Die Linkspartei will den ÖRR in seiner Programmautonomie schützen, eine "aufgabengerechte Finanzierung" gewährleisten und das Angebot sogar ausbauen – mit Regionalprogrammen einer neuen ARD-Gemeinschaftseinrichtung vor allem in den ostdeutschen Bundesländern. Befreiungen von Beitragszahlern will die Linke ausweiten auf soziale Einrichtungen und Menschen mit Behinderung.

Absicherung Kulturschaffender

Vor allem die soloselbstständigen Kulturschaffenden haben in der Corona-Pandemie gelitten. SPD, Grüne, Linke und die Union nennen mehrere Ideen für ihre künftig bessere soziale Absicherung, die FDP vereinzelte. Die AfD geht auf das Thema in ihrem Wahlprogramm zur Kultur nicht gesondert ein.
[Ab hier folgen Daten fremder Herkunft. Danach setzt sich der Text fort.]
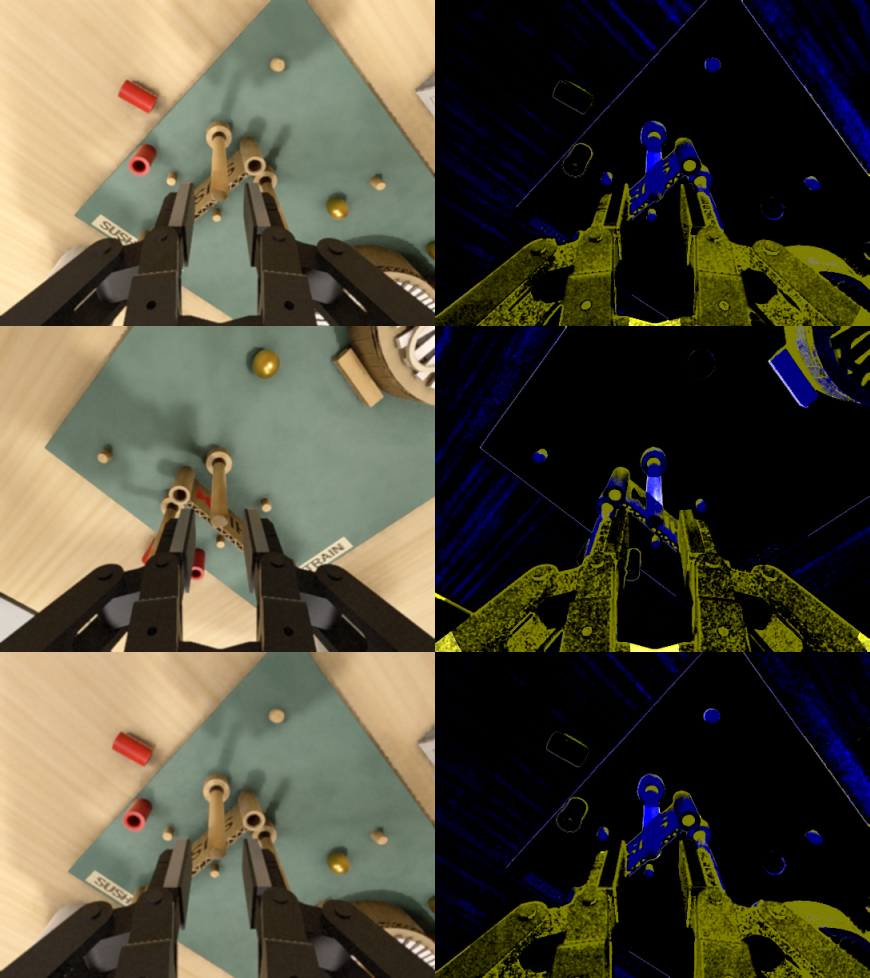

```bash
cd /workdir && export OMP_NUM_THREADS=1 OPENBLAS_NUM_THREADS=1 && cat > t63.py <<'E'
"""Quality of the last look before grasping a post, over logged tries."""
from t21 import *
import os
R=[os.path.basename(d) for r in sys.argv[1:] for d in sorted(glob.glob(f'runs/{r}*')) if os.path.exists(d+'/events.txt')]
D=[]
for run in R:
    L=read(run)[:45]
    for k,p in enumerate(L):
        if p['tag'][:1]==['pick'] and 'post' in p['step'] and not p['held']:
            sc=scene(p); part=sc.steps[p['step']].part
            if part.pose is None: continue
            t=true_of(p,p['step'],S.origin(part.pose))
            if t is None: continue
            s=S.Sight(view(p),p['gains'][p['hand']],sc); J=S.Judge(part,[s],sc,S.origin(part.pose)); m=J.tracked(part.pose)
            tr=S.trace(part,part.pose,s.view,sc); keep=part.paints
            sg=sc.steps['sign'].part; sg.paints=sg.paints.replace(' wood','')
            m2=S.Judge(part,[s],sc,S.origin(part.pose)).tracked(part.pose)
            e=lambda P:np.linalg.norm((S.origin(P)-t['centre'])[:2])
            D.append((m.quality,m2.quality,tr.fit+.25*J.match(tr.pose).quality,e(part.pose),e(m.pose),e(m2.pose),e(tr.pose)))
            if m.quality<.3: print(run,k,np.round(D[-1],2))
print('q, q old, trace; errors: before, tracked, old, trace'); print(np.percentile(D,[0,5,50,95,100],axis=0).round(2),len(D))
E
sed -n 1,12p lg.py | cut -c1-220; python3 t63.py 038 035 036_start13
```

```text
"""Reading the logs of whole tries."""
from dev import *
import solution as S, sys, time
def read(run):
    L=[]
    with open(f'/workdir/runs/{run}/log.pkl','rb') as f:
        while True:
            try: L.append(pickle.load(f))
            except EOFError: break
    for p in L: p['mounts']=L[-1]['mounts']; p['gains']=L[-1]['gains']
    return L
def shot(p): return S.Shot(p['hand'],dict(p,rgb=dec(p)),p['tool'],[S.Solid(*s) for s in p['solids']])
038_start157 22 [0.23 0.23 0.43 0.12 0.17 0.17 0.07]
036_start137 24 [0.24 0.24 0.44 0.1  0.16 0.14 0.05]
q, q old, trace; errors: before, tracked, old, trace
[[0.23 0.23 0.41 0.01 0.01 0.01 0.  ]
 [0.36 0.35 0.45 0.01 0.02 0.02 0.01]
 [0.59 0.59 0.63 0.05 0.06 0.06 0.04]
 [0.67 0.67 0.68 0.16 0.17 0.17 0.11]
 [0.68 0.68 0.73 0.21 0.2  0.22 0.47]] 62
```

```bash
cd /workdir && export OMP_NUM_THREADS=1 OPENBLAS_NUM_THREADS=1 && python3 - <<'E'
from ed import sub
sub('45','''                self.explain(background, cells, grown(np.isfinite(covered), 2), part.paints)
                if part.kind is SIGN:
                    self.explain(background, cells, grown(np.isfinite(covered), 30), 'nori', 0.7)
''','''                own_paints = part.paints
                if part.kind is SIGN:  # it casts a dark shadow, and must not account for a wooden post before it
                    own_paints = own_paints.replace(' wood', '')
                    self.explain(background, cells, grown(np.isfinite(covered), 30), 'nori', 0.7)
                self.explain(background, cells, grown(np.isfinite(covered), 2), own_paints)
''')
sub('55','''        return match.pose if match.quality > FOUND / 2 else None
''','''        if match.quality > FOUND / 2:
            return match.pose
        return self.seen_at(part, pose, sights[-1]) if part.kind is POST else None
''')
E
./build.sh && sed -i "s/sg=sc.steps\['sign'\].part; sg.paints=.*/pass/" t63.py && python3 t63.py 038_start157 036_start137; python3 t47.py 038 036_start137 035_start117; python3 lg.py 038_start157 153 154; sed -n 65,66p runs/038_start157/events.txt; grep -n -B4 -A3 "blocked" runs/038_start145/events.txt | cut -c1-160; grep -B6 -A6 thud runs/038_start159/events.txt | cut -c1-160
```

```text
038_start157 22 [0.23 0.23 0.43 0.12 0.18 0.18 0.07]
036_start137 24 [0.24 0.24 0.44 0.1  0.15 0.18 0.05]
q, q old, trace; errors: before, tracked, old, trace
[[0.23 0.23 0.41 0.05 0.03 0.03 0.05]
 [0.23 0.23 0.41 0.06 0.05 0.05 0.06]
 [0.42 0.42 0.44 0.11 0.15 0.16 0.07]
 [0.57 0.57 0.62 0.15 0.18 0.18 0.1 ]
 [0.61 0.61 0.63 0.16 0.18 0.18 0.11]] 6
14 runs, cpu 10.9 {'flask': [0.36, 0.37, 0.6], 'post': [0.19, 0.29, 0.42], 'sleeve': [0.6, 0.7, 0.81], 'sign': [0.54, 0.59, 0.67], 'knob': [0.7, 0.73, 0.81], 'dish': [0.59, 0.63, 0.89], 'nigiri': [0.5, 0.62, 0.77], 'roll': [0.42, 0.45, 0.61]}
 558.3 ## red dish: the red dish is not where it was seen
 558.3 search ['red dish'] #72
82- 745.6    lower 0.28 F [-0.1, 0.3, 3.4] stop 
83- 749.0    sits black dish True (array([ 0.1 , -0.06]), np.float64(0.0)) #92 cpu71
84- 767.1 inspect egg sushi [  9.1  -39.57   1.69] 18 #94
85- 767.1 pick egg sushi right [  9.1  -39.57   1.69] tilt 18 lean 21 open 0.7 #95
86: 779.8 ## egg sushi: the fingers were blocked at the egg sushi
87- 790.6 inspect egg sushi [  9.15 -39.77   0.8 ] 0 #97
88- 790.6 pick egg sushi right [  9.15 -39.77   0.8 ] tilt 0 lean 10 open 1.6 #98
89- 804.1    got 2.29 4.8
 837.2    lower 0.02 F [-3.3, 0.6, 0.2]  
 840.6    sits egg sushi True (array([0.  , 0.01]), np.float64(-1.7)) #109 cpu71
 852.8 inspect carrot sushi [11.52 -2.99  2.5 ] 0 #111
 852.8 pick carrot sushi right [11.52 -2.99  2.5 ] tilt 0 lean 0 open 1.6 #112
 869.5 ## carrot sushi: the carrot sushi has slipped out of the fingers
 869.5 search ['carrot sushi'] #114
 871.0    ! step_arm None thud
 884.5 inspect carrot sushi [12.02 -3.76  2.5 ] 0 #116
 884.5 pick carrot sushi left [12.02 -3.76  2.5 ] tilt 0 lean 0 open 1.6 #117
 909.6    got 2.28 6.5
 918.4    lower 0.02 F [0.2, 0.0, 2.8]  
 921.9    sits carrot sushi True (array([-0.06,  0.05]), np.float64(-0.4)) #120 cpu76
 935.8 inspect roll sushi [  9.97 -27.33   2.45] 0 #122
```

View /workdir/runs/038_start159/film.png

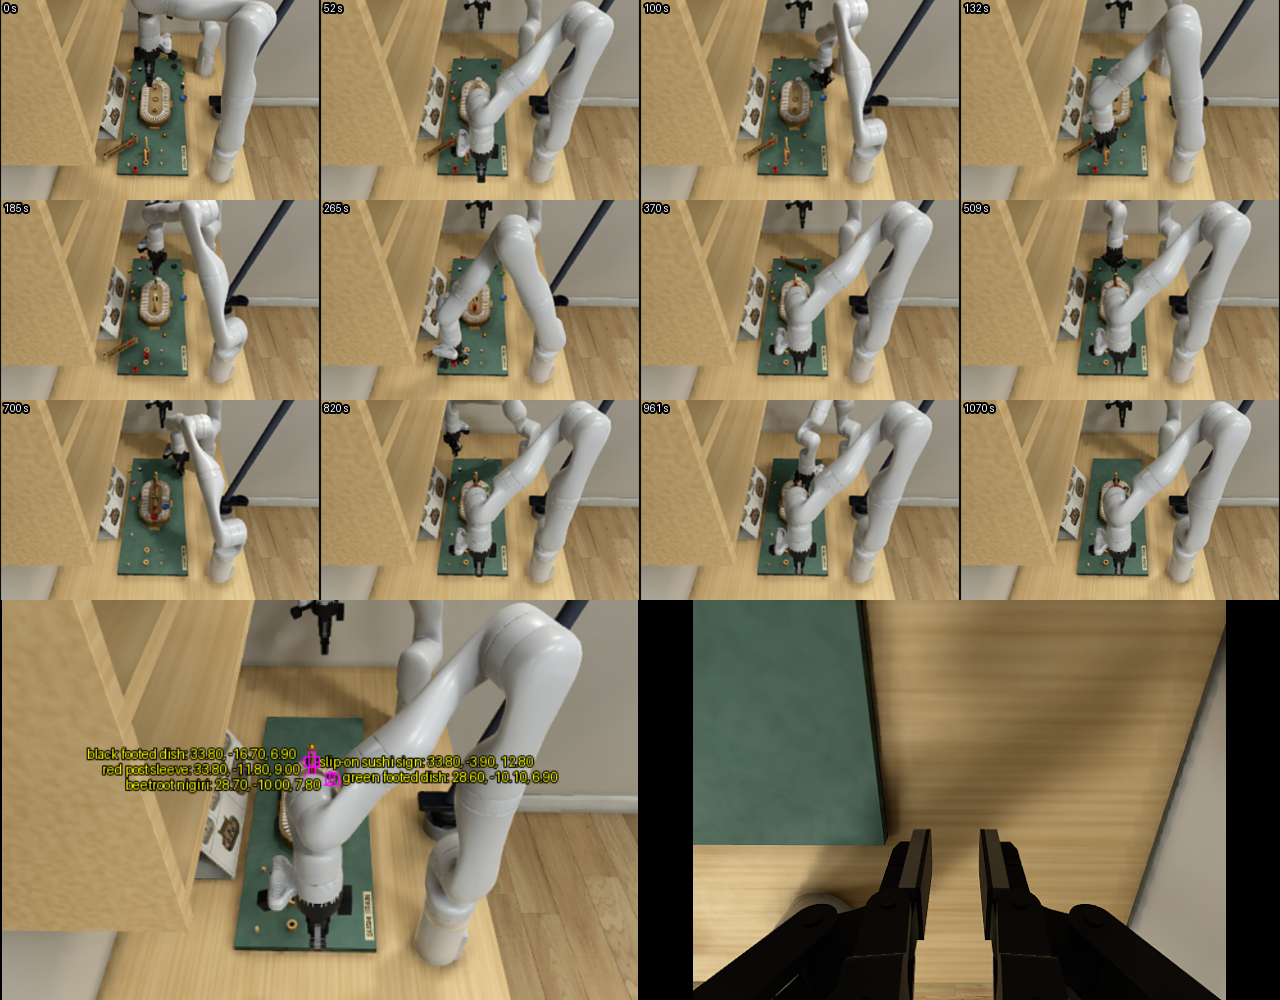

Die Union will das Corona-Programm "Neustart Kultur" fortsetzen und die Künstlersozialversicherung (KSV) stärken. Eine Reform der KSV fordern auch SPD, Grüne, FDP und Linke. Die Union will Kreative zudem besser absichern, indem sie den Schutz in der gesetzlichen Kranken- und Pflegeversicherung bei selbstständiger nicht-künstlerischer Nebentätigkeit dauerhaft ausbaut. Zudem werde sie prüfen, wie die Arbeitslosenversicherung für Beschäftigte in der Kulturbranche weiterentwickelt werden kann.

Die Grünen wollen Soloselbstständige und Kulturschaffende für die Zeit der Corona-Krise mit einem Existenzgeld von 1200 Euro im Monat absichern. Das fordert auch die Linke – und zwar rückwirkend ab März 2020. Die SPD will Mindestgagen für freischaffende Künstler fest etablieren, die FDP Förderprogramme auch für Solo-Selbstständige öffnen und Förderanträge vereinfachen. Ähnlich wie die SPD will die Linke rechtlich abgesicherte Ausstellungsvergütung für Bildende Künstler, dazu verbindliche Mindeststandards der Honorierung in der freien Kunst- und Kulturarbeit sowie branchenspezifische Honoraruntergrenzen.

Auswärtige Kulturpolitik

Die FDP äußert sich zu dem Thema am ausführlichsten. Sie will die auswärtige Kulturpolitik stärken, die Arbeit von Organisationen wie dem Goethe-Institut ausbauen. Der Europäische Auswärtige Dienst solle eine Arbeitseinheit für Kulturbeziehungen einrichten. Die FDP fordert die Gründung eines EU-weiten Kulturfonds zum Schutz des Europäischen Kulturerbes.

CDU/CSU wollen die Deutsche Welle zum stärksten Auslandssender Europas aufbauen. Der Schutz von Künstlerinnen und Künstlern, die im Ausland verfolgt werden und in Deutschland Exil suchen, sei außerdem ein wichtiges Anliegen. Die AfD will deutsche Kultur und Sprache im Ausland stärker fördern. Die deutschen Auslandssender und die Goethe-Institute sollen, so die AfD, "ein positives Bild Deutschlands in der Welt vermitteln".

Die Linkspartei fordert einen Bundeskulturminister mit Kabinettsrang und ein Kulturministerium, das die Belange der Kultur gegenüber anderen Ressorts aufwertet. Aber nicht nur dort, sondern auch auf europäischer Ebene.